Two papers published this week, and one last month, reveal the pandemic potential of H5N1 “bird flu”. One identifies four, another identifies five, genetic changes the virus would have to undergo before it could spread easily in humans, and the third paper suggests some of these changes are already evident in circulating strains.

The papers were written last year, but were held back because of international concerns that making such data public would make it easier for terrorists to make bioweapons.

Update, June 7th, 2013 – Researchers from MIT reported in the journal Cell (June 2013 issue) that the H5N1 and H7N9 bird flu virus strains need just one or a few genetic mutations to become easily human transmissible, which would raise the likelihood of there being a flu pandemic.

H5N1, or “bird flu“, is a subtype of the influenza A virus that can cause illness in humans and many other animals. It has killed tens of millions of birds and spurred the culling of hundreds of millions of others to stop it spreading.

Since 2003, more than half of the 606 cases of human infection of H5N1 reported to the World Health Organization worldwide, have resulted in death. Most of the cases in humans appear to have occurred as a result of contact with infected birds.

So far, H5N1 has not triggered a pandemic in humans because it does not spread easily among mammals, and some scientists believe it never will. To spread easily from one person to another, the virus would have to become airborne, that is develop the ability to spread via tiny droplets that people spray out of their mouths and noses when they cough and sneeze. That is how other flu viruses, like the H1N1, the “swine flu”, that caused a mild pandemic in 2009, spread.

Viruses like H5N1 and H1N1 are mutating all the time. If H5N1 were by chance to acquire some of the properties of H1N1 then it would spread more easily in mammals.

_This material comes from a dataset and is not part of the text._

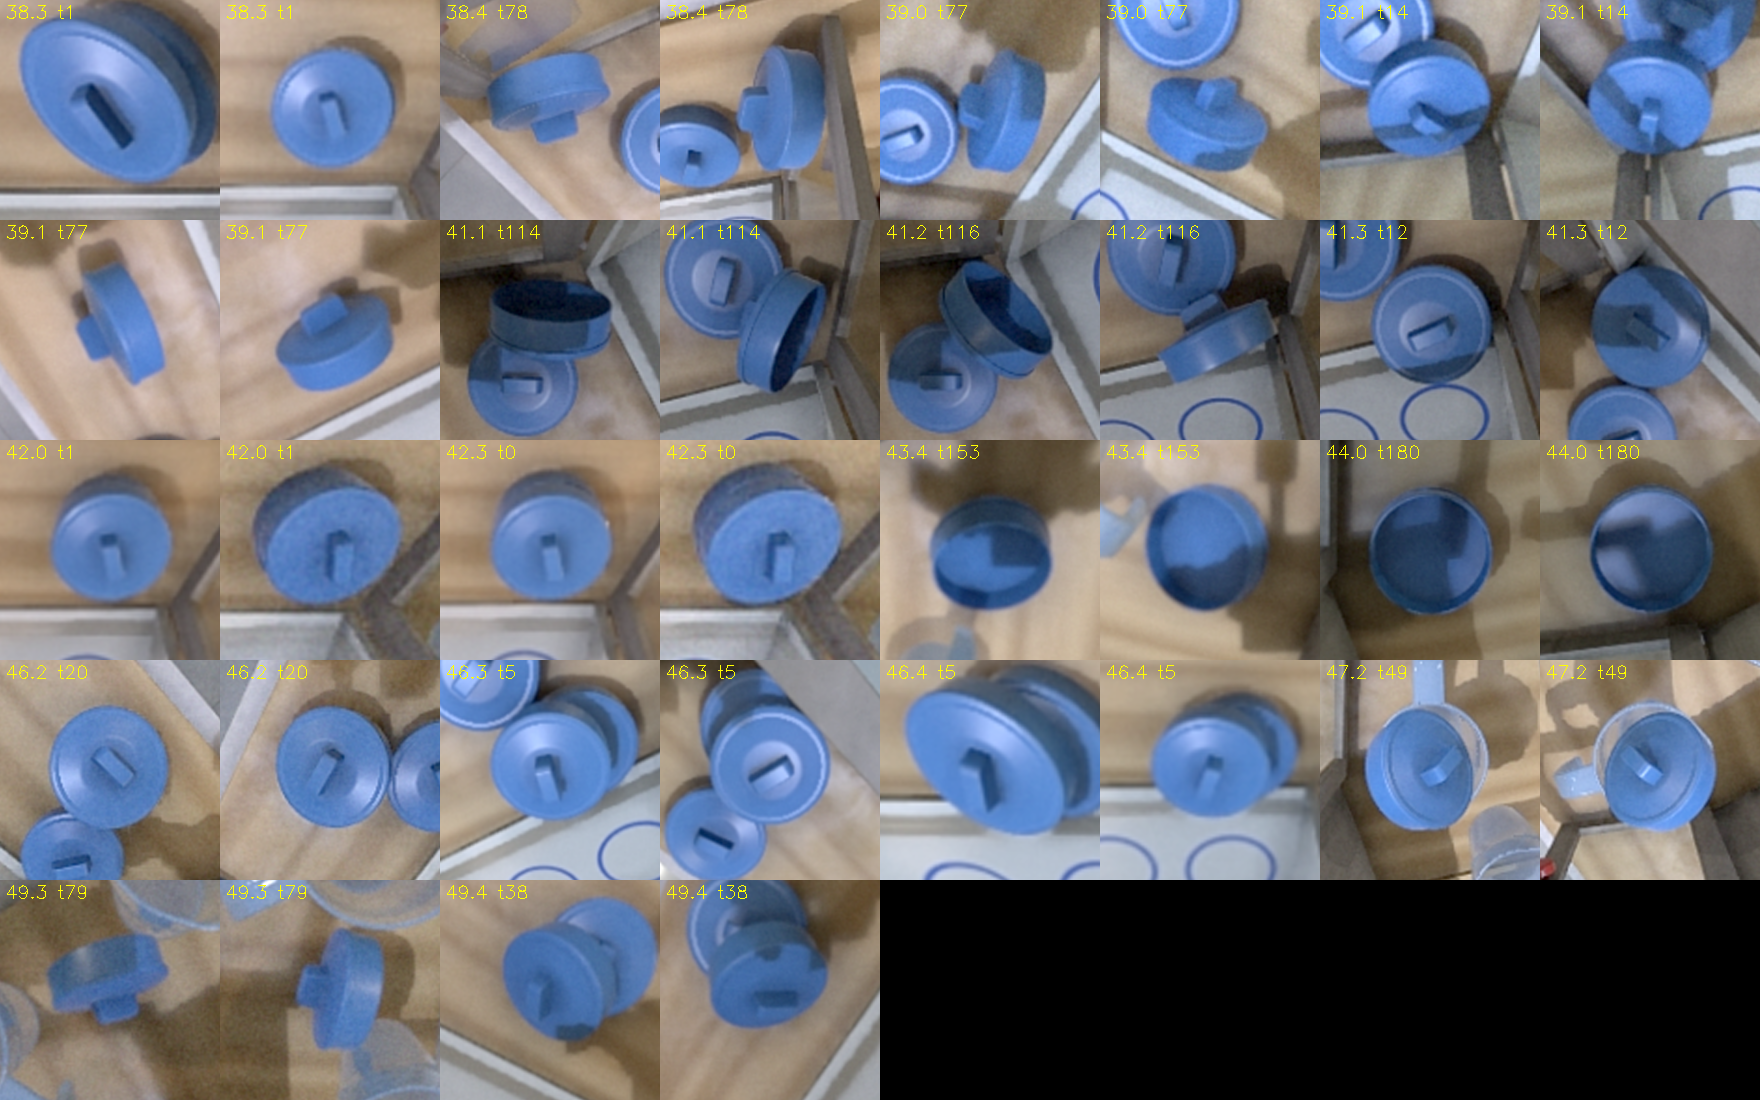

One way it could do this is by accumulating chance mutations, another way is by swapping genes with other viruses, for instance while co-infecting an intermediate host (genetic “reassortment”).

Much of the focus of H5N1 research, amid concerns about the bioterrorism risk, has been to investigate how easy it might be for H5N1 to mutate into a readily transmissible form, and if so, which genes would be involved. This information is useful for surveillance, so researchers know what changes to look out for in emerging strains when assessing pandemic risk.

The papers published this week and last month show that it would take about four or five genetic changes for H5N1 to mutate into a form that might trigger a pandemic in humans, and that some of these mutations have already occurred in nature.

In Science this week, one paper describes how the virologist Ron Fouchier of Erasmus MC in Rotterdam, the Netherlands, and colleagues, compared the genetic structure of H5N1 with strains of flu that have caused human pandemics and identified some candidate genes.

Fouchier’s team inserted the candidate genes one by one into an actual strain of H5N1 that was isolated from an Indonesian patient, and tested the artificially mutated strains in ferrets to see how easily they would spread (ferrets are a popular model for human flu research). They conclude that H5N1 would need just five genetic changes to transform it into a form that could spread easily and start a human pandemic.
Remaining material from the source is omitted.